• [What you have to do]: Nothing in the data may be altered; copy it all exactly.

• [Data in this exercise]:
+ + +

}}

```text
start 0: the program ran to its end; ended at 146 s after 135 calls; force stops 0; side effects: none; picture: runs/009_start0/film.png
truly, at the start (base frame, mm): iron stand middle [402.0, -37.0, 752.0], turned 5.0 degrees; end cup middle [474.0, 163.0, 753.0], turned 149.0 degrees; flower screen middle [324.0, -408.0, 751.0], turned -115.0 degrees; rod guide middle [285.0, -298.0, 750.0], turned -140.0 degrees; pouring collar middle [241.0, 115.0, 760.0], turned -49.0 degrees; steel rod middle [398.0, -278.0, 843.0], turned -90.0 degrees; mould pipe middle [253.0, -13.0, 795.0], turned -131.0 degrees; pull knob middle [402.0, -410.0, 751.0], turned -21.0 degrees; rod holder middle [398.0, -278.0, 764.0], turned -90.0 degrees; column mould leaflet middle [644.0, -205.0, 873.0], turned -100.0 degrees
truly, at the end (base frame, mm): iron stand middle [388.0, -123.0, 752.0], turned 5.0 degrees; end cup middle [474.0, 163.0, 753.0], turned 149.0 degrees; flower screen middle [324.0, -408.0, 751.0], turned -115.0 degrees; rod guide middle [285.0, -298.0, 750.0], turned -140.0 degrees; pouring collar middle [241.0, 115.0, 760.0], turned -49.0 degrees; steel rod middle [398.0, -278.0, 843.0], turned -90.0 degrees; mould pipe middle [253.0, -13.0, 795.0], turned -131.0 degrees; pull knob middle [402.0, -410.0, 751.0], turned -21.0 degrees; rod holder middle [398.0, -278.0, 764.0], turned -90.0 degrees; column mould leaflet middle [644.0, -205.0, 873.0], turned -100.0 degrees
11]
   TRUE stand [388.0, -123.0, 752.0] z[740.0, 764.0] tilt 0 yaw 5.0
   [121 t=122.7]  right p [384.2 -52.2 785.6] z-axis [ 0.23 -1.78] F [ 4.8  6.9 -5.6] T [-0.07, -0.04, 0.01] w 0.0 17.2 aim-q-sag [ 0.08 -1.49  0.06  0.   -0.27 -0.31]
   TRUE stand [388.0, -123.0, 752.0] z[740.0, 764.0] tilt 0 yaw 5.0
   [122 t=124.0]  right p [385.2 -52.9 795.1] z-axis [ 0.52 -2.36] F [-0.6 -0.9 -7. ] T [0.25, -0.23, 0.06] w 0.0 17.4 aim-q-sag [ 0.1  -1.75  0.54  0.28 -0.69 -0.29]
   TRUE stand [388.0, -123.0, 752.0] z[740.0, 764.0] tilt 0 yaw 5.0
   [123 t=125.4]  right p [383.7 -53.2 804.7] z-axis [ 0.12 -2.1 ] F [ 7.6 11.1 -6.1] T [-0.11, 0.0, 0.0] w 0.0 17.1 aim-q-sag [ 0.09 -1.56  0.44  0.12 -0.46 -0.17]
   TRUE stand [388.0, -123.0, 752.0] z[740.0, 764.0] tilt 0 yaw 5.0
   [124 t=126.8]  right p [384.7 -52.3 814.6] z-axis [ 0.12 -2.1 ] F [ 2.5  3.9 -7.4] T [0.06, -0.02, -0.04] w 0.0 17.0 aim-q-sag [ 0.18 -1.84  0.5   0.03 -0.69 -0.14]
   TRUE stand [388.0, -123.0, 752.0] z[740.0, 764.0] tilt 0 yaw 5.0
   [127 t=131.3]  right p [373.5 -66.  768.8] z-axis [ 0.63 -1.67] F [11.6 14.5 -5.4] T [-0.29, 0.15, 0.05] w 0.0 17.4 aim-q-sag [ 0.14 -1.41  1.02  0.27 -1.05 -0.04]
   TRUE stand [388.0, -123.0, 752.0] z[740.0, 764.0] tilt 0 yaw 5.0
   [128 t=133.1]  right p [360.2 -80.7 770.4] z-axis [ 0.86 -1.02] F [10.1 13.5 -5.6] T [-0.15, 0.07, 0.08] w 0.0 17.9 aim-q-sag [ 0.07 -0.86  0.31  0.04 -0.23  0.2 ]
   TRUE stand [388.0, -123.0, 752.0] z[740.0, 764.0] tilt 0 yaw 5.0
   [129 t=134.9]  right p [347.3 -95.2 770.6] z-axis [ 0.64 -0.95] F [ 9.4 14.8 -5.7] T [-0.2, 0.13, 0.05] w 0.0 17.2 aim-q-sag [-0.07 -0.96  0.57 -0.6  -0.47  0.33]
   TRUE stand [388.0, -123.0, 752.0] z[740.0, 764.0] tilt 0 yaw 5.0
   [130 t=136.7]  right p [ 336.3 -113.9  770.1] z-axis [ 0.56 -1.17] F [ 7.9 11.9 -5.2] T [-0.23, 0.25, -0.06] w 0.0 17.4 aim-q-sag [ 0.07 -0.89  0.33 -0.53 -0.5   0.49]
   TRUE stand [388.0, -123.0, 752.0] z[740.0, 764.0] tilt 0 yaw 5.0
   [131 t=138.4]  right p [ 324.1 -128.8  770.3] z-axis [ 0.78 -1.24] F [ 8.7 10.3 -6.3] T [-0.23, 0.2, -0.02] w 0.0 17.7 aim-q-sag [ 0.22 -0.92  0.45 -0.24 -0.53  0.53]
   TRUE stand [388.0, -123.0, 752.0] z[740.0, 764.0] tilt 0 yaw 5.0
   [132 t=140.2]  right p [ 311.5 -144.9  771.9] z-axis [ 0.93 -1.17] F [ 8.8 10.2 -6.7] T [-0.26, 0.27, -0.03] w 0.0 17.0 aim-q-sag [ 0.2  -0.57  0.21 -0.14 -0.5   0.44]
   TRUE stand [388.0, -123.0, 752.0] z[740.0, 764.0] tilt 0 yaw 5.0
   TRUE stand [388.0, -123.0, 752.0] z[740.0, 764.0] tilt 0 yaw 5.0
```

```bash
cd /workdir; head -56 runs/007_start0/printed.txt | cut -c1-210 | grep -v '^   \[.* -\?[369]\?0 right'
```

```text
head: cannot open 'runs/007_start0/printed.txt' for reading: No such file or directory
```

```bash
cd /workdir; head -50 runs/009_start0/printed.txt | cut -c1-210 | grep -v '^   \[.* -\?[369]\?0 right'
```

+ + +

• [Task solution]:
}}

```text
start 0: the program ran to its end; ended at 146 s after 135 calls; force stops 0; side effects: none; picture: runs/009_start0/film.png
truly, at the start (base frame, mm): iron stand middle [402.0, -37.0, 752.0], turned 5.0 degrees; end cup middle [474.0, 163.0, 753.0], turned 149.0 degrees; flower screen middle [324.0, -408.0, 751.0], turned -115.0 degrees; rod guide middle [285.0, -298.0, 750.0], turned -140.0 degrees; pouring collar middle [241.0, 115.0, 760.0], turned -49.0 degrees; steel rod middle [398.0, -278.0, 843.0], turned -90.0 degrees; mould pipe middle [253.0, -13.0, 795.0], turned -131.0 degrees; pull knob middle [402.0, -410.0, 751.0], turned -21.0 degrees; rod holder middle [398.0, -278.0, 764.0], turned -90.0 degrees; column mould leaflet middle [644.0, -205.0, 873.0], turned -100.0 degrees
truly, at the end (base frame, mm): iron stand middle [388.0, -123.0, 752.0], turned 5.0 degrees; end cup middle [474.0, 163.0, 753.0], turned 149.0 degrees; flower screen middle [324.0, -408.0, 751.0], turned -115.0 degrees; rod guide middle [285.0, -298.0, 750.0], turned -140.0 degrees; pouring collar middle [241.0, 115.0, 760.0], turned -49.0 degrees; steel rod middle [398.0, -278.0, 843.0], turned -90.0 degrees; mould pipe middle [253.0, -13.0, 795.0], turned -131.0 degrees; pull knob middle [402.0, -410.0, 751.0], turned -21.0 degrees; rod holder middle [398.0, -278.0, 764.0], turned -90.0 degrees; column mould leaflet middle [644.0, -205.0, 873.0], turned -100.0 degrees
11]
   TRUE stand [388.0, -123.0, 752.0] z[740.0, 764.0] tilt 0 yaw 5.0
   [121 t=122.7]  right p [384.2 -52.2 785.6] z-axis [ 0.23 -1.78] F [ 4.8  6.9 -5.6] T [-0.07, -0.04, 0.01] w 0.0 17.2 aim-q-sag [ 0.08 -1.49  0.06  0.   -0.27 -0.31]
   TRUE stand [388.0, -123.0, 752.0] z[740.0, 764.0] tilt 0 yaw 5.0
   [122 t=124.0]  right p [385.2 -52.9 795.1] z-axis [ 0.52 -2.36] F [-0.6 -0.9 -7. ] T [0.25, -0.23, 0.06] w 0.0 17.4 aim-q-sag [ 0.1  -1.75  0.54  0.28 -0.69 -0.29]
   TRUE stand [388.0, -123.0, 752.0] z[740.0, 764.0] tilt 0 yaw 5.0
   [123 t=125.4]  right p [383.7 -53.2 804.7] z-axis [ 0.12 -2.1 ] F [ 7.6 11.1 -6.1] T [-0.11, 0.0, 0.0] w 0.0 17.1 aim-q-sag [ 0.09 -1.56  0.44  0.12 -0.46 -0.17]
   TRUE stand [388.0, -123.0, 752.0] z[740.0, 764.0] tilt 0 yaw 5.0
   [124 t=126.8]  right p [384.7 -52.3 814.6] z-axis [ 0.12 -2.1 ] F [ 2.5  3.9 -7.4] T [0.06, -0.02, -0.04] w 0.0 17.0 aim-q-sag [ 0.18 -1.84  0.5   0.03 -0.69 -0.14]
   TRUE stand [388.0, -123.0, 752.0] z[740.0, 764.0] tilt 0 yaw 5.0
   [127 t=131.3]  right p [373.5 -66.  768.8] z-axis [ 0.63 -1.67] F [11.6 14.5 -5.4] T [-0.29, 0.15, 0.05] w 0.0 17.4 aim-q-sag [ 0.14 -1.41  1.02  0.27 -1.05 -0.04]
   TRUE stand [388.0, -123.0, 752.0] z[740.0, 764.0] tilt 0 yaw 5.0
   [128 t=133.1]  right p [360.2 -80.7 770.4] z-axis [ 0.86 -1.02] F [10.1 13.5 -5.6] T [-0.15, 0.07, 0.08] w 0.0 17.9 aim-q-sag [ 0.07 -0.86  0.31  0.04 -0.23  0.2 ]
   TRUE stand [388.0, -123.0, 752.0] z[740.0, 764.0] tilt 0 yaw 5.0
   [129 t=134.9]  right p [347.3 -95.2 770.6] z-axis [ 0.64 -0.95] F [ 9.4 14.8 -5.7] T [-0.2, 0.13, 0.05] w 0.0 17.2 aim-q-sag [-0.07 -0.96  0.57 -0.6  -0.47  0.33]
   TRUE stand [388.0, -123.0, 752.0] z[740.0, 764.0] tilt 0 yaw 5.0
   [130 t=136.7]  right p [ 336.3 -113.9  770.1] z-axis [ 0.56 -1.17] F [ 7.9 11.9 -5.2] T [-0.23, 0.25, -0.06] w 0.0 17.4 aim-q-sag [ 0.07 -0.89  0.33 -0.53 -0.5   0.49]
   TRUE stand [388.0, -123.0, 752.0] z[740.0, 764.0] tilt 0 yaw 5.0
   [131 t=138.4]  right p [ 324.1 -128.8  770.3] z-axis [ 0.78 -1.24] F [ 8.7 10.3 -6.3] T [-0.23, 0.2, -0.02] w 0.0 17.7 aim-q-sag [ 0.22 -0.92  0.45 -0.24 -0.53  0.53]
   TRUE stand [388.0, -123.0, 752.0] z[740.0, 764.0] tilt 0 yaw 5.0
   [132 t=140.2]  right p [ 311.5 -144.9  771.9] z-axis [ 0.93 -1.17] F [ 8.8 10.2 -6.7] T [-0.26, 0.27, -0.03] w 0.0 17.0 aim-q-sag [ 0.2  -0.57  0.21 -0.14 -0.5   0.44]
   TRUE stand [388.0, -123.0, 752.0] z[740.0, 764.0] tilt 0 yaw 5.0
   TRUE stand [388.0, -123.0, 752.0] z[740.0, 764.0] tilt 0 yaw 5.0
```

```bash
cd /workdir; head -56 runs/007_start0/printed.txt | cut -c1-210 | grep -v '^   \[.* -\?[369]\?0 right'
```

```text
head: cannot open 'runs/007_start0/printed.txt' for reading: No such file or directory
```

```bash
cd /workdir; head -50 runs/009_start0/printed.txt | cut -c1-210 | grep -v '^   \[.* -\?[369]\?0 right'
```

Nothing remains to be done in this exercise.